Later, as a boy of ten, the "Stab of Northernness" would pierce his heart again when, flipping through a book of poems by Longfellow, he read these lines: "I heard a voice that cried, Balder the Beautiful is dead, is dead." The ache that those lines awoke in his heart- a desire for some undefined thing, beautiful but ephemeral, other-worldly but more real than real- would haunt his imagination on its long journey through atheism and eventually to God. It was a pang for a kind of spiritual joy or ethereal beauty that he would later come to associate with the "Idea of Northerness" that he found in the Norse myths and the operas of Wagner.

This deep yearning for something beautiful, unsatisfiable, Other, would eventually turn Lewis's imagination, and later his mind, and finally his heart to God. In Mere Christianity, he puts it like this: "If I find in myself a desire which no experience in this world can satisfy, the most probable explanation is that I was made for another world."

This is the restless imagination's longing for that other world. The Stab of Northernness. Lewis found it in Wagner. John Keats found it in King Lear. Tolkien found it in Middle Earth (I've heard some say that the opening chapter of The Hobbit is sharp with Northernness, with it's thirteen dwarves arriving unexpectedly on the doorstep of a simple hobbit, to whisk him off in search of long forgotten gold). As a boy, I found it, among other places, in the worlds of fantasy adventure video games, which invited me to explore realms where words like "valiant" rang somehow true.

2 comments:

Jon Coutts said...

As a Chestertonian I obviously relate well to what you are saying, but the Barthian part of me is beginning to question this line of thinking somewhat.

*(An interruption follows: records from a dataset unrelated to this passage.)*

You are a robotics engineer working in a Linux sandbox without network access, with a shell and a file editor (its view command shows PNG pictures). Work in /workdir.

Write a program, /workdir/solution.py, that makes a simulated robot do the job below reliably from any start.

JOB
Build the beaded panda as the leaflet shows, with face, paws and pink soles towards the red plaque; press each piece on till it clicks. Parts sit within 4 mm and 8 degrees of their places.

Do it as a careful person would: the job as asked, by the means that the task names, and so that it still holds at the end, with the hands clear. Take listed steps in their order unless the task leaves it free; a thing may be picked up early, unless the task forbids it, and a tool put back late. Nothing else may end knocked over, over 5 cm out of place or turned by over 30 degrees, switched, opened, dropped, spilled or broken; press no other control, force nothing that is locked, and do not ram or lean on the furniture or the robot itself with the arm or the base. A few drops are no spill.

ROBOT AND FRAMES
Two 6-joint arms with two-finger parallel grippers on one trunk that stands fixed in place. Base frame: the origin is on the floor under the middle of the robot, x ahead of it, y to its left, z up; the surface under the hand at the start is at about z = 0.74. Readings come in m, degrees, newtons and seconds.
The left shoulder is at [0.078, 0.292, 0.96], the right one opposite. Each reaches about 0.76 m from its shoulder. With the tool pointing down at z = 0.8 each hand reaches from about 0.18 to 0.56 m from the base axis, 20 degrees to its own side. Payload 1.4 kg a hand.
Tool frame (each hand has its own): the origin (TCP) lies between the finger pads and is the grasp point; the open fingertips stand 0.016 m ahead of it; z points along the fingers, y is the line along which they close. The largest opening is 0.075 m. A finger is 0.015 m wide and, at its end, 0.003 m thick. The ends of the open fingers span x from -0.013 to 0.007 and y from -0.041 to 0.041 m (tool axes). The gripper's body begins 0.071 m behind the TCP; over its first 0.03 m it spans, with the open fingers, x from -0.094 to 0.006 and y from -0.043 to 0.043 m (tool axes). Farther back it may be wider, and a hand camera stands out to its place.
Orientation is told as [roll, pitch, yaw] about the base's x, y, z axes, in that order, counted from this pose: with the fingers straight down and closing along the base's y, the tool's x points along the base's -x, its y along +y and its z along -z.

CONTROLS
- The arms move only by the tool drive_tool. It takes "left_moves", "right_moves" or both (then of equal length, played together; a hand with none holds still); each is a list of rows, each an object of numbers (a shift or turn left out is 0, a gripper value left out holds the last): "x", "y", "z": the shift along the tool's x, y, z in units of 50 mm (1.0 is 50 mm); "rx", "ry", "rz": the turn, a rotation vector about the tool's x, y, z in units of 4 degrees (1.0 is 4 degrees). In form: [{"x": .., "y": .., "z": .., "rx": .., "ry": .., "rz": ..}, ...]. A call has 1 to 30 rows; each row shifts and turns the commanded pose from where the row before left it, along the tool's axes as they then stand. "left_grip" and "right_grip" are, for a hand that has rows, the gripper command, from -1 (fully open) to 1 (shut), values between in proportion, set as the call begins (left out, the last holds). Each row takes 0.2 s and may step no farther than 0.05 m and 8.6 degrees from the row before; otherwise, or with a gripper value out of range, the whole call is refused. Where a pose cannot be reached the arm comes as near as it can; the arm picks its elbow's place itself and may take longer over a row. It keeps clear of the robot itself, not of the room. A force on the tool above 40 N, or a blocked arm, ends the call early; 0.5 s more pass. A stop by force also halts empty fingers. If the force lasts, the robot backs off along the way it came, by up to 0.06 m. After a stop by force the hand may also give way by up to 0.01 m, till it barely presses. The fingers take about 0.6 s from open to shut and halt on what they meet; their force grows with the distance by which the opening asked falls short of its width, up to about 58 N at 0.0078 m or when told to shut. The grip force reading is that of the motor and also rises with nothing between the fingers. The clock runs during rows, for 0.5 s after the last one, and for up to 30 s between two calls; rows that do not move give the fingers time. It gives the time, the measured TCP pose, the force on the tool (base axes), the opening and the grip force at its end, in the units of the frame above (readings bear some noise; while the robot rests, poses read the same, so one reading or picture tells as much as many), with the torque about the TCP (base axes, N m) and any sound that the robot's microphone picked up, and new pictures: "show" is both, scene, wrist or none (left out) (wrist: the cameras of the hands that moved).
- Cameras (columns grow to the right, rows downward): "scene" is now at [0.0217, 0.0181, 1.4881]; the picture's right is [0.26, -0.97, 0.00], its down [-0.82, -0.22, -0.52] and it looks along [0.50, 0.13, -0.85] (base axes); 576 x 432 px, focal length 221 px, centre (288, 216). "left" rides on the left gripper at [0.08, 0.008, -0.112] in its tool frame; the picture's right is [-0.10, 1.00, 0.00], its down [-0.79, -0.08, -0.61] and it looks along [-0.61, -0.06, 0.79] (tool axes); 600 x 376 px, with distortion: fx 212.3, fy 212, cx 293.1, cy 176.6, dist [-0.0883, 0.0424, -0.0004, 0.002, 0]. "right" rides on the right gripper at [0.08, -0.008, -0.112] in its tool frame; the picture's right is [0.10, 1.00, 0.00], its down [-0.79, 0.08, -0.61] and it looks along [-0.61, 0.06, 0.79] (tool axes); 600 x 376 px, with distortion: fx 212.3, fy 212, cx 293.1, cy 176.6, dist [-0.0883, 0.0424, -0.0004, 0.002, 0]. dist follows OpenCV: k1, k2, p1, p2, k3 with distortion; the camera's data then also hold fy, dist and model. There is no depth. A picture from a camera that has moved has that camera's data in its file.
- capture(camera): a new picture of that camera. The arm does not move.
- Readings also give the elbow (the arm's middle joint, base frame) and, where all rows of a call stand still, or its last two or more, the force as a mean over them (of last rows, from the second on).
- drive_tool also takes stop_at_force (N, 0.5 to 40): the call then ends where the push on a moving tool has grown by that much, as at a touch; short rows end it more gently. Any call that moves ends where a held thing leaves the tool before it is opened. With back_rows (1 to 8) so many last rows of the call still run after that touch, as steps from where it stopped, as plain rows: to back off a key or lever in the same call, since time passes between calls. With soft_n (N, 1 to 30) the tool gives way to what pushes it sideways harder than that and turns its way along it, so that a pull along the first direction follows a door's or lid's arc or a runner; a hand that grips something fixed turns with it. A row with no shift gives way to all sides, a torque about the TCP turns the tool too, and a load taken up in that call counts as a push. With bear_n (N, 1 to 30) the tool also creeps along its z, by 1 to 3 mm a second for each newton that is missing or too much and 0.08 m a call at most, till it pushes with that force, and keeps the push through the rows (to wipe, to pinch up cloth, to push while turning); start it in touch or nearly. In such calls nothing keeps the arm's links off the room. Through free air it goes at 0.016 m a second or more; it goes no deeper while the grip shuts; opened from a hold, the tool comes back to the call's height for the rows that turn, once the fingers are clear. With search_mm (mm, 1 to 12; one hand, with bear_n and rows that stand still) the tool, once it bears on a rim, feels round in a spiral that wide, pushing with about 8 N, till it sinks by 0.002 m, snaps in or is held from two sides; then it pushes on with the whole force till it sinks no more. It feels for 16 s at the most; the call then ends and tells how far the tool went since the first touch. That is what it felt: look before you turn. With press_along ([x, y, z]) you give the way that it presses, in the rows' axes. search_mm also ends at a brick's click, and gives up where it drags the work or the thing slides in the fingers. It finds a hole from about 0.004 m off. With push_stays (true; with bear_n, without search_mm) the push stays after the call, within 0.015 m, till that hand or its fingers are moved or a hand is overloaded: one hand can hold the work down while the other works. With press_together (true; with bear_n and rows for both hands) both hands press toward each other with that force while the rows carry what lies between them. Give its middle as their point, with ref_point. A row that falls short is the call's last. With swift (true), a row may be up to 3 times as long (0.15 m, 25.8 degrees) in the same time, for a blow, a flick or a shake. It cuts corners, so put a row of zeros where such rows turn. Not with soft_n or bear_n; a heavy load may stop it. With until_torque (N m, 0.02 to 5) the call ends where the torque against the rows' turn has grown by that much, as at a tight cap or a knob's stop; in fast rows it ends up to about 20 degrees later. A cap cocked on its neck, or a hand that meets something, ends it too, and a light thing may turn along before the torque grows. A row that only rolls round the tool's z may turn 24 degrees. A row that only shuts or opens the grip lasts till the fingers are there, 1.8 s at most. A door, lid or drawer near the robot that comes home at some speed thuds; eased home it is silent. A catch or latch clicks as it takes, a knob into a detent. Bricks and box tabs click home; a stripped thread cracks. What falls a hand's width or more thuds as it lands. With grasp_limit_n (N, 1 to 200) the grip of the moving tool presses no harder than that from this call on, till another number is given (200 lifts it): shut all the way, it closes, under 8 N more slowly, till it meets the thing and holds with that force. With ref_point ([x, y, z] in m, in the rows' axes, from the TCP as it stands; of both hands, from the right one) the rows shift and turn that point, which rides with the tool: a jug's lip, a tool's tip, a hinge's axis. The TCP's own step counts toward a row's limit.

For instance (I'm pulling these next few lines from a recent paper and I wonder what you think of this): As it regards the existence of pre-Christian incarnation and resurrection mythology Barth does not say that they foreshadow or point in some latent way to the divine. Rather, these myths simply veil humanity’s under-arching unthankfulness to God and represent an “arbitrary piety” which projects human “religious arrogance” to the usurpation of a truly transcendent God (CD IV.1, 294).

I don't know. But I'm beginning to think that myths, sparks of the divine in human experience, etc are not pointers to God except in hindsight, as lit up by Christ. After all, a Nintendo game or myth or what have you can just as easily point to human resistence to God or human self-assertion itself.

That's not to say that the fundamental goodness of something like fantasy games and adventures and myths and so on can not be affirmed and even seen later as important steps on the road to faith in God, but is to say that they aren't necessarily so.

I don't know, is that making sense, and if so what do you think, and does it even matter?

Incidentally: I can't believe you made video games. What haven't you done?!!

Unknown said...

This game is addictive! I played it for like 3 hours yesterday!